My mother had always been apolitical, but she spent most of the last month of her life in a hospital room with the television tuned 24/7 to CNN, ranting about Donald Trump, his collusion with Russia, his racism, his fascism.
The “Trump administration is the threat to democracy” seems to me to be an official DNC talking point. It’s everywhere. What it means is “Any policy decision that is not in line with Obama’s policy on the same thing is ‘a threat to democracy.'” Give me a break. To quote Obama, “You lost.”
I’ve been a follower of political news since I was a kid and the first gulf war had the bad taste to start on the night I was showing my project in my very first science fair. We had to cut things off early so everyone could listen to George H Bush’s speech about why we were dropping bombs in Iraq.
My mother has always been a liberal but not a follow of political news till Donald Trump came on the scene and started saying asinine things. Now she spends most evenings watching MSNBC.
DISCLOSURE: I don’t watch FOX or MSNBC.
Bill Clinton: “I was just watching MSNBC, and they had a woman that used to work for me and a couple of other people on there, and they were talking about the Republican primary. And I was laughing. I said, ‘Boy, it really has become our version of Fox.’ ” (bolds mine)
Per Pew Research, FOX has 3 times the news content and ~ half the opinion of MSNBC.
News content: FOX 45 % MSNBC 15 %
Opinion: FOX 45 % MSNBC 85 %
Yet in Lefty circles, FOX is the DEVIL incarnate.
Reckon that’s because they don’t feature enough of the right (read: ideologically certified) opinion?
https://www.huffingtonpost.com/2013/03/18/msnbc-opinion-cable-news_n_2900160.html
I like the Rachel Maddow show in the evenings. Can’t stand Morning Joe so I use CNN for morning news.
You just made me shudder. Remember the massive cognitive dissonance triggered by Trump beating Hillary? The riots, the weeping and gnashing of teeth, the literal nervous breakdowns, the vagina hats?
They haven’t learned. They’re doubling down. If Trump doesn’t go to jail, or at least get impeached, I’m going to have to put all of my liberal friends on suicide watch. I’m not even sure I’m joking.
The standard progressive response to #4 seems to be “If you don’t want to be accused of harassment, just don’t harass women!”
It’s a classic motte-and-bailey argument, when harassment means as much or as little as it needs to. When pressed, the defense is that they only mean cases that rise to specific and actionable harassment, and cite clear-cut cases. With that established, “Victim shaming!” and “Believe the woman!” are then used to deflect scrutiny and “harassment” and “MeToo” can spread comfortably back into meaning everything from demanding sex in exchange for a promotion, to an awkward flirtation or a poorly-received pat on the shoulder.
Couldn’t the person in question just say “no thanks I don’t want to be your surrogate” and just report it to the staff? You did after all successfully argue that this should be done in private, rather than throught he media.
Sure. Just as any victim of a crime can just handle it privately. It’s still an offense. But your point is valid.
With regards to #4, please note that this is the grown-up version of the campus rape crisis kerfluffle. Look for trigger warnings and safe spaces next.

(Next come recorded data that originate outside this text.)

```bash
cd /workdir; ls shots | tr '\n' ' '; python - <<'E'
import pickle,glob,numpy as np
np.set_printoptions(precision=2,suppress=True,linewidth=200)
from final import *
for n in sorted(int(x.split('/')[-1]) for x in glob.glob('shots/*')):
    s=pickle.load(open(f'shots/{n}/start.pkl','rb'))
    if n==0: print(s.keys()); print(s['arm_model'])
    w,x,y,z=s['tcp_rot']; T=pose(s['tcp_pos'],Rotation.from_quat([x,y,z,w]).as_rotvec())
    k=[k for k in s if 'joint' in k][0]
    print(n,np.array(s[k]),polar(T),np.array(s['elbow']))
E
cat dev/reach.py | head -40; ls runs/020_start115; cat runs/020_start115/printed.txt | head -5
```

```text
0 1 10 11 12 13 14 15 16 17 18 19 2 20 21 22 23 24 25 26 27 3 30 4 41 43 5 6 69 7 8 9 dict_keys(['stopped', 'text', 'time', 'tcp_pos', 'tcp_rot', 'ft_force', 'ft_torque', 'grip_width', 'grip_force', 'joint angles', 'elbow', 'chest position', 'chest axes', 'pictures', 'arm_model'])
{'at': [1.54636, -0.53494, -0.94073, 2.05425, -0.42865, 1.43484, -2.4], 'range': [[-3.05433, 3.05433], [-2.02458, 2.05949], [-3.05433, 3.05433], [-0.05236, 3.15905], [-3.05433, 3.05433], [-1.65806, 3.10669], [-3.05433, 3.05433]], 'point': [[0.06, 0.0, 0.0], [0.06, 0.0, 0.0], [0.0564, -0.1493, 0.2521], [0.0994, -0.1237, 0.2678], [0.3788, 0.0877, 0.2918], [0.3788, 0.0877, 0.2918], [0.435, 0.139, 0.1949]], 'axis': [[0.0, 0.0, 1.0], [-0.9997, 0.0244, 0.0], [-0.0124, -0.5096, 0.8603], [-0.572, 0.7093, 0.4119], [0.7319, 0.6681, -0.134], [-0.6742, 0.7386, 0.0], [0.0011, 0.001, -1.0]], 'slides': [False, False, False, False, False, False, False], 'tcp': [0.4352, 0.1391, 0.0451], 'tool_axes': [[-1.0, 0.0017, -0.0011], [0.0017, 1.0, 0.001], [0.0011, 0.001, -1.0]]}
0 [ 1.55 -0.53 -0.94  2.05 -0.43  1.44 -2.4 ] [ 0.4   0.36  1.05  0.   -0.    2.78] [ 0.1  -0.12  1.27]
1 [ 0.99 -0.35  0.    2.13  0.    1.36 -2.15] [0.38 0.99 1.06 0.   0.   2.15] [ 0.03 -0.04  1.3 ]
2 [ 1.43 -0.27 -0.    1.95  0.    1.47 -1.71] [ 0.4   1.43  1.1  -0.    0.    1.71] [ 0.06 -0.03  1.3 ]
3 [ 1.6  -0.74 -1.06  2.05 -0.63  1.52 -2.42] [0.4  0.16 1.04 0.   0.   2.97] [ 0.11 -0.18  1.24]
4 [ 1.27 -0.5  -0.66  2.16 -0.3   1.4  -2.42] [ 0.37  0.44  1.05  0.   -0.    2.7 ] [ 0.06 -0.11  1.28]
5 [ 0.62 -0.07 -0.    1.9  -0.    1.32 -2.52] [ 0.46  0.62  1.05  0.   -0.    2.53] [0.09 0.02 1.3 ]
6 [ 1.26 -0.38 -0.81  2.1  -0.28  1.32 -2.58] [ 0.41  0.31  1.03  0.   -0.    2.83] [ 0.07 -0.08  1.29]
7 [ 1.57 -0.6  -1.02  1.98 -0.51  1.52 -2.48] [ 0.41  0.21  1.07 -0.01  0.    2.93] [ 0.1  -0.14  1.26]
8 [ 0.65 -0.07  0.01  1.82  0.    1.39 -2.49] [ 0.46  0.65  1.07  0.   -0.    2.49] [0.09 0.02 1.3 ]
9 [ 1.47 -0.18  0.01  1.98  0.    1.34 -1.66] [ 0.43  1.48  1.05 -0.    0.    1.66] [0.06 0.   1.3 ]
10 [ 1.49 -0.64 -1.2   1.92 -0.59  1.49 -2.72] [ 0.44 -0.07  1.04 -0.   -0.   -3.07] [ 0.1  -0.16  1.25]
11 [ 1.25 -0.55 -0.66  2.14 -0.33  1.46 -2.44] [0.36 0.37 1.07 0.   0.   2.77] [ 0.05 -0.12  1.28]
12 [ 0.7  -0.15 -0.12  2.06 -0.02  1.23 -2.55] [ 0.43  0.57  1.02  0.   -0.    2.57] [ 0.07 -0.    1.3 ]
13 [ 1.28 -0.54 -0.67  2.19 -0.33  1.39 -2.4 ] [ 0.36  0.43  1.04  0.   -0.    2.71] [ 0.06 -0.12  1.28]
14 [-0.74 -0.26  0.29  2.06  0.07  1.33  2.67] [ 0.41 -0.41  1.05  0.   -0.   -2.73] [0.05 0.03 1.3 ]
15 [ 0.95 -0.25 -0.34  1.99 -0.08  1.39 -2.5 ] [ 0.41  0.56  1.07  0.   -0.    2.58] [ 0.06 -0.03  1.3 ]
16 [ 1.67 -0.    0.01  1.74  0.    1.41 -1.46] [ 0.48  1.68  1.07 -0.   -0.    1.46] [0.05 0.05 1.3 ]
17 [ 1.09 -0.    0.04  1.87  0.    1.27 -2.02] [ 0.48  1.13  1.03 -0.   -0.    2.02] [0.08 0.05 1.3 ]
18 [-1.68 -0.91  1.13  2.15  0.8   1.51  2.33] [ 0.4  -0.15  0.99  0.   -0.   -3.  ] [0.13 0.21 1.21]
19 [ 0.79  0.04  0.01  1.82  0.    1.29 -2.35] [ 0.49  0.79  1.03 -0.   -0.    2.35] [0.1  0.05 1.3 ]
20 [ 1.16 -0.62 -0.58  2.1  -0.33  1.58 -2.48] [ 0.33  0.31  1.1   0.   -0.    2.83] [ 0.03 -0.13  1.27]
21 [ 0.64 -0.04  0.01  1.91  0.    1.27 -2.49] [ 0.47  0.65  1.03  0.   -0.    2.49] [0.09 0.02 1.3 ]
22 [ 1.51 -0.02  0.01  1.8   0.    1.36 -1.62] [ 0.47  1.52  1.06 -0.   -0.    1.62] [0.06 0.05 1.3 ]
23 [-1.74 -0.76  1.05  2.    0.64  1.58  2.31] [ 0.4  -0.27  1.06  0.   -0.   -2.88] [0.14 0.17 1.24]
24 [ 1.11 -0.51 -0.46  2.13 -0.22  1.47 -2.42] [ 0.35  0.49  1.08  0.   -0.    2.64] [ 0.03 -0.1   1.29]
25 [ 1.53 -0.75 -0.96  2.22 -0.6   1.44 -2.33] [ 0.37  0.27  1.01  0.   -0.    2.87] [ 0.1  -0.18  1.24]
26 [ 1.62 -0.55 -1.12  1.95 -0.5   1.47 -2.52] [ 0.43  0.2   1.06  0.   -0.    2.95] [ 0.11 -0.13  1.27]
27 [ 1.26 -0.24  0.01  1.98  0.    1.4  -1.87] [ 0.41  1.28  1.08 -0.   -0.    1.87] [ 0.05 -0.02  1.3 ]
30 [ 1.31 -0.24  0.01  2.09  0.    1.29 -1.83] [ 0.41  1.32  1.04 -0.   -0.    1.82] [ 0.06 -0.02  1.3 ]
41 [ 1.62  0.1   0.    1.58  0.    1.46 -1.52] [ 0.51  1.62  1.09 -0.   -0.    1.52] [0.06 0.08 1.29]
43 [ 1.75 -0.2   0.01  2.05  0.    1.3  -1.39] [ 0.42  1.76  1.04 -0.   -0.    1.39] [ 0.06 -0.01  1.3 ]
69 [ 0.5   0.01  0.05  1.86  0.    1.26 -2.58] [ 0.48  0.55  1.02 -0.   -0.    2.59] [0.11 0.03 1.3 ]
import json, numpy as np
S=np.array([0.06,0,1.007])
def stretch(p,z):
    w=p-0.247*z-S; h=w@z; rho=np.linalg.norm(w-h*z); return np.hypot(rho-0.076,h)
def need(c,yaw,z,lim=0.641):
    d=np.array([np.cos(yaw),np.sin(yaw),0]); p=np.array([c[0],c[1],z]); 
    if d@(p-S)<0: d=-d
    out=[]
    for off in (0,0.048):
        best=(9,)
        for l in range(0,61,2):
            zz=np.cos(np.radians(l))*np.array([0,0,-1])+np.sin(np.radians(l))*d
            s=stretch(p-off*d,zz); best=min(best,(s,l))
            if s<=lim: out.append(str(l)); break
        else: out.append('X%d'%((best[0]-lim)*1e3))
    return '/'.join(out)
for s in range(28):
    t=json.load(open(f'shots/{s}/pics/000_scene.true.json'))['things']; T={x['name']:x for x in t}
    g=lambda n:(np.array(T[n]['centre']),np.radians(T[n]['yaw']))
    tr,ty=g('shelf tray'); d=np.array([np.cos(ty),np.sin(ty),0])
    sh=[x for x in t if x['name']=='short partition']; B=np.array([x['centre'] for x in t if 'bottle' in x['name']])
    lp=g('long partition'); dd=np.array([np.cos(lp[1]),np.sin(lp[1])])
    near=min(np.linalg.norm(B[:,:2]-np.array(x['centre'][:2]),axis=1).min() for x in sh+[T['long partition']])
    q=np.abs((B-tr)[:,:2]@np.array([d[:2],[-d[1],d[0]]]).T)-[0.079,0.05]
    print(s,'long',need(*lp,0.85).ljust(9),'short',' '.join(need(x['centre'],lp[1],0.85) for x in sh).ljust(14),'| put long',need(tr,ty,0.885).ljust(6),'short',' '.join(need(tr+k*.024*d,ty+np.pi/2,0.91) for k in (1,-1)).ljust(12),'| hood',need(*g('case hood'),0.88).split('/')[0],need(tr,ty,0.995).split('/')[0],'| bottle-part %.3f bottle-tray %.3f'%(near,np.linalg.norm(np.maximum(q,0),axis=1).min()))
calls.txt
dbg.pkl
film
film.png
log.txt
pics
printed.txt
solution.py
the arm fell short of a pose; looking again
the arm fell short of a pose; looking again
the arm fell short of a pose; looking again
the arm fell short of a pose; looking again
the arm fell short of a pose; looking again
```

The left seems determined to usher in some kind of neo-Victorian social system where it’s improper to interact with a lady if one has not been formally introduced or if a chaperone isn’t present, and where our delicate sensibilities must be protected from harsh language and improper subjects.
Many of us who grew up on second-wave feminism are confused as to how this got to be the end game, but I can’t see it going any other way.